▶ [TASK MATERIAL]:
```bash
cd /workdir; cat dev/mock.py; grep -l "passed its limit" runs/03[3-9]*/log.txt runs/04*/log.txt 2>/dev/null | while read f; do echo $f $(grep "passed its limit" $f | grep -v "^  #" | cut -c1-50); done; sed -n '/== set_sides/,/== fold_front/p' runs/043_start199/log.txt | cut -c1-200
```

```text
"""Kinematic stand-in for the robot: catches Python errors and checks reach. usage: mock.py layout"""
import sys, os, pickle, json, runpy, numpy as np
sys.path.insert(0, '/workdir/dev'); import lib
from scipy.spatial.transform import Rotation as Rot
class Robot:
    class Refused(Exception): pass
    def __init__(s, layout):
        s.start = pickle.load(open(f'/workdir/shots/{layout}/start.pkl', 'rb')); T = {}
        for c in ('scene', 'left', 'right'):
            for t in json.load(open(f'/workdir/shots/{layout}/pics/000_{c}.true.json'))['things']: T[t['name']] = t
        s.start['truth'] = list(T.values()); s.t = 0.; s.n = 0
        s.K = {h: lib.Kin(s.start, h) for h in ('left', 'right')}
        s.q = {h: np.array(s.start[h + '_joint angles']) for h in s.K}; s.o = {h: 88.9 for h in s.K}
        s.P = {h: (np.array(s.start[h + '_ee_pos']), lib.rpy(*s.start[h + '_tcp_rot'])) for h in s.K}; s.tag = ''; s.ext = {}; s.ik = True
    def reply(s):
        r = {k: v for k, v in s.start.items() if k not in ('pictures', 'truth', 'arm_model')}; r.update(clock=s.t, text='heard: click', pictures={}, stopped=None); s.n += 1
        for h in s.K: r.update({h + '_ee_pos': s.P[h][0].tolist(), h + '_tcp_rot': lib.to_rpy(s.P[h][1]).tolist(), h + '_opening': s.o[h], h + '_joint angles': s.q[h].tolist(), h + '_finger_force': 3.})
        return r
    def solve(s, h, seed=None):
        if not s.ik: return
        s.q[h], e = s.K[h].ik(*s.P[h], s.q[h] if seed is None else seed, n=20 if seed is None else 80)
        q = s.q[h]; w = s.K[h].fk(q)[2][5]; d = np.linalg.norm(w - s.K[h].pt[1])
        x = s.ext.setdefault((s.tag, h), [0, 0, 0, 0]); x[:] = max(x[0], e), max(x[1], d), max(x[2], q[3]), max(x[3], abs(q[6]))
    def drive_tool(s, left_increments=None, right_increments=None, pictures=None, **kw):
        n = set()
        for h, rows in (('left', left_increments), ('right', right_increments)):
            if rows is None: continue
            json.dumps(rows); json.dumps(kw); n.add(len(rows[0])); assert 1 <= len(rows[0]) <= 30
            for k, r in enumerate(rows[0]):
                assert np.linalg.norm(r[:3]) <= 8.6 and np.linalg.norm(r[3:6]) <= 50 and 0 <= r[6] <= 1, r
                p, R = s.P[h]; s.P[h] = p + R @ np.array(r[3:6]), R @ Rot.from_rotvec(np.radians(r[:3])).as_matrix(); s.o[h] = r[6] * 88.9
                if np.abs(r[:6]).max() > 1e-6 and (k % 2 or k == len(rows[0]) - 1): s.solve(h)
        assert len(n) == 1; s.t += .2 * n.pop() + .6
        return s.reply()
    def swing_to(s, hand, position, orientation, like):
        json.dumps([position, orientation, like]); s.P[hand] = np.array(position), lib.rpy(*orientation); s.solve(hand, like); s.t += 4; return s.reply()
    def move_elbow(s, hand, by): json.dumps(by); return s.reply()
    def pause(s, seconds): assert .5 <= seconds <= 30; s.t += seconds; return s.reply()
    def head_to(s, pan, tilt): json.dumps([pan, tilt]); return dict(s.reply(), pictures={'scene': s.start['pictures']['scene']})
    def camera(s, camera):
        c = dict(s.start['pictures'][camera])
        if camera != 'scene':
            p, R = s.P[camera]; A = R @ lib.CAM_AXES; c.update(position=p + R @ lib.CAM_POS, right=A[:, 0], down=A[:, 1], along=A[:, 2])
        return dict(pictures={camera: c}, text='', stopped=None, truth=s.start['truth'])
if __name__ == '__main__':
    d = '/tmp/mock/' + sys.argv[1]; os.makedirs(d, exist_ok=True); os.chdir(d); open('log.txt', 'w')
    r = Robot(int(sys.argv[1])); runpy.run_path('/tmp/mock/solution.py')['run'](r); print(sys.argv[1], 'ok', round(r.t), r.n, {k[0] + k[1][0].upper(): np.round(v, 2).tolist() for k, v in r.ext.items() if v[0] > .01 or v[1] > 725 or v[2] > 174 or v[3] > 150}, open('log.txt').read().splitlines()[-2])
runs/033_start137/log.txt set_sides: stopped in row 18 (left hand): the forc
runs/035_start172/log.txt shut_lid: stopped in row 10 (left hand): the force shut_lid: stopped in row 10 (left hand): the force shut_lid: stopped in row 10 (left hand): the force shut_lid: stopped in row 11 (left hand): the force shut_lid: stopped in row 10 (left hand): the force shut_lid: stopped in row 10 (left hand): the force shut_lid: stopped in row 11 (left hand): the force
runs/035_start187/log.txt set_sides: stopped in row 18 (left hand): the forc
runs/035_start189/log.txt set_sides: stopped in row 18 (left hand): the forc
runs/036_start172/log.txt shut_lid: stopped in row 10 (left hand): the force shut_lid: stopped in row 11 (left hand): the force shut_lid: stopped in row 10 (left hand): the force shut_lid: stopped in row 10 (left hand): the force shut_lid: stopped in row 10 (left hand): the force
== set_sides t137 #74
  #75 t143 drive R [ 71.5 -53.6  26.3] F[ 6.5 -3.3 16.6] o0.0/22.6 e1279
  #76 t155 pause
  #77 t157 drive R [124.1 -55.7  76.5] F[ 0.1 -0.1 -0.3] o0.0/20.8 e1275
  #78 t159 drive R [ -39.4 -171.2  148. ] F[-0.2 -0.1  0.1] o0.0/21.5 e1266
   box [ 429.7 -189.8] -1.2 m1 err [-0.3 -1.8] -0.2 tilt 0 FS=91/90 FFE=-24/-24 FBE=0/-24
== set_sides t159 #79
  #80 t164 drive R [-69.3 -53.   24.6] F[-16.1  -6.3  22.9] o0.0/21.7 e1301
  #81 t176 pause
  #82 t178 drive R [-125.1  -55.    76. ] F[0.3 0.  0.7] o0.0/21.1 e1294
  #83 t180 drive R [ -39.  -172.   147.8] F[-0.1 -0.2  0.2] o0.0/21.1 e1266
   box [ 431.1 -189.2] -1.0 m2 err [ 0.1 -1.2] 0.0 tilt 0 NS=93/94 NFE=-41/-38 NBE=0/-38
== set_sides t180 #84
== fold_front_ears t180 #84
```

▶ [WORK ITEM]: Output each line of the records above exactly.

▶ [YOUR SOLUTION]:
```bash
cd /workdir; cat dev/mock.py; grep -l "passed its limit" runs/03[3-9]*/log.txt runs/04*/log.txt 2>/dev/null | while read f; do echo $f $(grep "passed its limit" $f | grep -v "^  #" | cut -c1-50); done; sed -n '/== set_sides/,/== fold_front/p' runs/043_start199/log.txt | cut -c1-200
```

```text
"""Kinematic stand-in for the robot: catches Python errors and checks reach. usage: mock.py layout"""
import sys, os, pickle, json, runpy, numpy as np
sys.path.insert(0, '/workdir/dev'); import lib
from scipy.spatial.transform import Rotation as Rot
class Robot:
    class Refused(Exception): pass
    def __init__(s, layout):
        s.start = pickle.load(open(f'/workdir/shots/{layout}/start.pkl', 'rb')); T = {}
        for c in ('scene', 'left', 'right'):
            for t in json.load(open(f'/workdir/shots/{layout}/pics/000_{c}.true.json'))['things']: T[t['name']] = t
        s.start['truth'] = list(T.values()); s.t = 0.; s.n = 0
        s.K = {h: lib.Kin(s.start, h) for h in ('left', 'right')}
        s.q = {h: np.array(s.start[h + '_joint angles']) for h in s.K}; s.o = {h: 88.9 for h in s.K}
        s.P = {h: (np.array(s.start[h + '_ee_pos']), lib.rpy(*s.start[h + '_tcp_rot'])) for h in s.K}; s.tag = ''; s.ext = {}; s.ik = True
    def reply(s):
        r = {k: v for k, v in s.start.items() if k not in ('pictures', 'truth', 'arm_model')}; r.update(clock=s.t, text='heard: click', pictures={}, stopped=None); s.n += 1
        for h in s.K: r.update({h + '_ee_pos': s.P[h][0].tolist(), h + '_tcp_rot': lib.to_rpy(s.P[h][1]).tolist(), h + '_opening': s.o[h], h + '_joint angles': s.q[h].tolist(), h + '_finger_force': 3.})
        return r
    def solve(s, h, seed=None):
        if not s.ik: return
        s.q[h], e = s.K[h].ik(*s.P[h], s.q[h] if seed is None else seed, n=20 if seed is None else 80)
        q = s.q[h]; w = s.K[h].fk(q)[2][5]; d = np.linalg.norm(w - s.K[h].pt[1])
        x = s.ext.setdefault((s.tag, h), [0, 0, 0, 0]); x[:] = max(x[0], e), max(x[1], d), max(x[2], q[3]), max(x[3], abs(q[6]))
    def drive_tool(s, left_increments=None, right_increments=None, pictures=None, **kw):
        n = set()
        for h, rows in (('left', left_increments), ('right', right_increments)):
            if rows is None: continue
            json.dumps(rows); json.dumps(kw); n.add(len(rows[0])); assert 1 <= len(rows[0]) <= 30
            for k, r in enumerate(rows[0]):
                assert np.linalg.norm(r[:3]) <= 8.6 and np.linalg.norm(r[3:6]) <= 50 and 0 <= r[6] <= 1, r
                p, R = s.P[h]; s.P[h] = p + R @ np.array(r[3:6]), R @ Rot.from_rotvec(np.radians(r[:3])).as_matrix(); s.o[h] = r[6] * 88.9
                if np.abs(r[:6]).max() > 1e-6 and (k % 2 or k == len(rows[0]) - 1): s.solve(h)
        assert len(n) == 1; s.t += .2 * n.pop() + .6
        return s.reply()
    def swing_to(s, hand, position, orientation, like):
        json.dumps([position, orientation, like]); s.P[hand] = np.array(position), lib.rpy(*orientation); s.solve(hand, like); s.t += 4; return s.reply()
    def move_elbow(s, hand, by): json.dumps(by); return s.reply()
    def pause(s, seconds): assert .5 <= seconds <= 30; s.t += seconds; return s.reply()
    def head_to(s, pan, tilt): json.dumps([pan, tilt]); return dict(s.reply(), pictures={'scene': s.start['pictures']['scene']})
    def camera(s, camera):
        c = dict(s.start['pictures'][camera])
        if camera != 'scene':
            p, R = s.P[camera]; A = R @ lib.CAM_AXES; c.update(position=p + R @ lib.CAM_POS, right=A[:, 0], down=A[:, 1], along=A[:, 2])
        return dict(pictures={camera: c}, text='', stopped=None, truth=s.start['truth'])
if __name__ == '__main__':
    d = '/tmp/mock/' + sys.argv[1]; os.makedirs(d, exist_ok=True); os.chdir(d); open('log.txt', 'w')
    r = Robot(int(sys.argv[1])); runpy.run_path('/tmp/mock/solution.py')['run'](r); print(sys.argv[1], 'ok', round(r.t), r.n, {k[0] + k[1][0].upper(): np.round(v, 2).tolist() for k, v in r.ext.items() if v[0] > .01 or v[1] > 725 or v[2] > 174 or v[3] > 150}, open('log.txt').read().splitlines()[-2])
runs/033_start137/log.txt set_sides: stopped in row 18 (left hand): the forc
runs/035_start172/log.txt shut_lid: stopped in row 10 (left hand): the force shut_lid: stopped in row 10 (left hand): the force shut_lid: stopped in row 10 (left hand): the force shut_lid: stopped in row 11 (left hand): the force shut_lid: stopped in row 10 (left hand): the force shut_lid: stopped in row 10 (left hand): the force shut_lid: stopped in row 11 (left hand): the force
runs/035_start187/log.txt set_sides: stopped in row 18 (left hand): the forc
runs/035_start189/log.txt set_sides: stopped in row 18 (left hand): the forc
runs/036_start172/log.txt shut_lid: stopped in row 10 (left hand): the force shut_lid: stopped in row 11 (left hand): the force shut_lid: stopped in row 10 (left hand): the force shut_lid: stopped in row 10 (left hand): the force shut_lid: stopped in row 10 (left hand): the force
== set_sides t137 #74
  #75 t143 drive R [ 71.5 -53.6  26.3] F[ 6.5 -3.3 16.6] o0.0/22.6 e1279
  #76 t155 pause
  #77 t157 drive R [124.1 -55.7  76.5] F[ 0.1 -0.1 -0.3] o0.0/20.8 e1275
  #78 t159 drive R [ -39.4 -171.2  148. ] F[-0.2 -0.1  0.1] o0.0/21.5 e1266
   box [ 429.7 -189.8] -1.2 m1 err [-0.3 -1.8] -0.2 tilt 0 FS=91/90 FFE=-24/-24 FBE=0/-24
== set_sides t159 #79
  #80 t164 drive R [-69.3 -53.   24.6] F[-16.1  -6.3  22.9] o0.0/21.7 e1301
  #81 t176 pause
  #82 t178 drive R [-125.1  -55.    76. ] F[0.3 0.  0.7] o0.0/21.1 e1294
  #83 t180 drive R [ -39.  -172.   147.8] F[-0.1 -0.2  0.2] o0.0/21.1 e1266
   box [ 431.1 -189.2] -1.0 m2 err [ 0.1 -1.2] 0.0 tilt 0 NS=93/94 NFE=-41/-38 NBE=0/-38
== set_sides t180 #84
== fold_front_ears t180 #84
```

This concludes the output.